The charges come as reports of heat-related student athlete deaths - and lawsuits over them - have filled news outlets from the Midwest to the American South.
They include the death of Drake Geiger, 16, who died of a "heat-related emergency" during football practice, in Nebraska; Jack Alkhatib, 17, who died in South Carolina; Grant Brace, 20, who died in Kentucky a year ago and whose family is now suing; and Shane Thomas, 17, of California, whose 2020 death was this summer ruled to have been related to heat.
In many cases extreme heat warnings had been issued for the area on the days the practices took place.
"We send our kids to school with the presumption of their safety. An excessive heat warning should have meant that their practice was moved inside or cancelled," tweeted Ann Wilcoxen, a parent in Omaha, Nebraska, where one recent death took place.
The second-degree murder charges against Larosa Walker-Asekere and Dwight Palmer, two coaches in Georgia, is only the second publicly known case of school staff facing criminal proceedings for causing a heat-related death.
In 2008, a former Lousiville, Kentucky, high school coach was charged for the death of a 15-year-old football player who collapsed during practice. He was later acquitted of all charges.
And all over the US, hundreds of deaths have been linked to deadly heat waves and high temperatures in this summer alone.
Dr William Adams, an expert on managing heat illness, told the BBC that worsening heat waves pose a serious threat, but that fatal heat-related illnesses are entirely preventable if proper measures are in place.
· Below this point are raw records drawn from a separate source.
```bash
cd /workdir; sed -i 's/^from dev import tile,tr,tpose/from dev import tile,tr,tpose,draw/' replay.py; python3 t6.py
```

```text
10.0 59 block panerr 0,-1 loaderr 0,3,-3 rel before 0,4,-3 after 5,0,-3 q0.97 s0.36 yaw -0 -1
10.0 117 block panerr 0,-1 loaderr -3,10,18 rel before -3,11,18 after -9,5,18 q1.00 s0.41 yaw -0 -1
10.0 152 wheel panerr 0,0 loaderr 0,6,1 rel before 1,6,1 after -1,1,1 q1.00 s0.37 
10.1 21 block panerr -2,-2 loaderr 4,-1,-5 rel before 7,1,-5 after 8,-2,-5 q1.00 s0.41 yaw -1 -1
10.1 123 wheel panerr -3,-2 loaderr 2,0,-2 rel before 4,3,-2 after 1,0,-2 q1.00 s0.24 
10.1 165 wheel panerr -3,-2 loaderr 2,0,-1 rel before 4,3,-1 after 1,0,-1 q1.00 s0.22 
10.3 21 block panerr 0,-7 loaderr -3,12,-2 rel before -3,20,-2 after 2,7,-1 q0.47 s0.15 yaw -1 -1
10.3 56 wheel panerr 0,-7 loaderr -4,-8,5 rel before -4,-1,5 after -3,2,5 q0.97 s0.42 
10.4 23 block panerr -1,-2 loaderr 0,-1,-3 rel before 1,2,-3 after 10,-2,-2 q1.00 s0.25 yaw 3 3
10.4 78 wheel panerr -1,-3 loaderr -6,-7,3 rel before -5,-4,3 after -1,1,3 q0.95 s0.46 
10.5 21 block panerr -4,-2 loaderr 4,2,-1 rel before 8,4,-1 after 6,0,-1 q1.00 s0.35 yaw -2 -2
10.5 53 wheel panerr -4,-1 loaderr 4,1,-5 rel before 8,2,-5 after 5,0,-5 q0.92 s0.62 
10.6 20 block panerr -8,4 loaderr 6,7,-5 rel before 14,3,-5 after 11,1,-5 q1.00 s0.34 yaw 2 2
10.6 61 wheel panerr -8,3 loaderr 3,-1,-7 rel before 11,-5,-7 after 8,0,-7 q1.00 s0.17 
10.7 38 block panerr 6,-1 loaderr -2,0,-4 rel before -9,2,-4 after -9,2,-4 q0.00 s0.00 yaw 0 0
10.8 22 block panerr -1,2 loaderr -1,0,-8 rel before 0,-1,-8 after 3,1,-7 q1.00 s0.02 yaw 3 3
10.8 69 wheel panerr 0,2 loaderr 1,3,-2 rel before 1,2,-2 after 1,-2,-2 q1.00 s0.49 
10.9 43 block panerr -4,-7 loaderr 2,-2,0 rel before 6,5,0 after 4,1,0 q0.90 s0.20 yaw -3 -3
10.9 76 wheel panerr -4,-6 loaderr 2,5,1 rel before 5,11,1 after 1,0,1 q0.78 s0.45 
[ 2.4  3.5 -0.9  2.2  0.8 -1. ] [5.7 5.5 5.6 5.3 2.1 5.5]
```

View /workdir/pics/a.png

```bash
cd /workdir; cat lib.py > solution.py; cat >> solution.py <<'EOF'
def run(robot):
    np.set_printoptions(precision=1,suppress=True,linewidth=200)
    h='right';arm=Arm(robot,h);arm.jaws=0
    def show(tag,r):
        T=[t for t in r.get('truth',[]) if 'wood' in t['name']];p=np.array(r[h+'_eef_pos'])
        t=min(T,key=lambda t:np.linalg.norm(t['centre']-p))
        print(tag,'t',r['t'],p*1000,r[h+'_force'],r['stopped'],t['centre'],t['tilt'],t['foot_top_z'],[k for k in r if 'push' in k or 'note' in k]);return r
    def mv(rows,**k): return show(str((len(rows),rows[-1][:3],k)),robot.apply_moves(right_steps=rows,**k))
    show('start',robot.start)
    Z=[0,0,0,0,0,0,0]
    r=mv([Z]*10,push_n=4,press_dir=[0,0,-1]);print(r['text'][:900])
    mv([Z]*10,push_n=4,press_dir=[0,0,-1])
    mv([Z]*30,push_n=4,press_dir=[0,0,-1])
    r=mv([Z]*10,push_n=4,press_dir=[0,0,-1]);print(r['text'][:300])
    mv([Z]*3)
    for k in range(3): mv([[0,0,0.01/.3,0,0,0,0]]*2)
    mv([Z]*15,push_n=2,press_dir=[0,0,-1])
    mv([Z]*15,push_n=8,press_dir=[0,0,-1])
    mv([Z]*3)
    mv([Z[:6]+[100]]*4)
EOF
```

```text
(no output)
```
A paper co-authored by Dr Adams found that in states where schools are required to follow heat accommodation guidelines, there was a 55% reduction of heat related illnesses.
Rules for handling extreme heat and athletics vary from state to state and school district to school district, however, and enforcement is scattershot.
Yet being vigilant can be a matter of life or death.
"We're observing more and longer heat waves in areas of the country that might not be used to that," Dr Adams said. "The environment is getting hotter which increases the risk."
"Any individual who is exercising or exerting themselves outdoors during hot and humid conditions, there is an increased risk for heat illness," Robert Huggins, President of Research and Athlete Performance and Safety at Korey Stringer Institute, told the BBC.
"If we aren't well educated on the signs and symptoms of heat illness, or how to prevent it, athletes can get into a very dangerous place where their body temperature becomes too high. If not treated promptly, they can succumb to heatstroke and they can die," said Dr Huggins.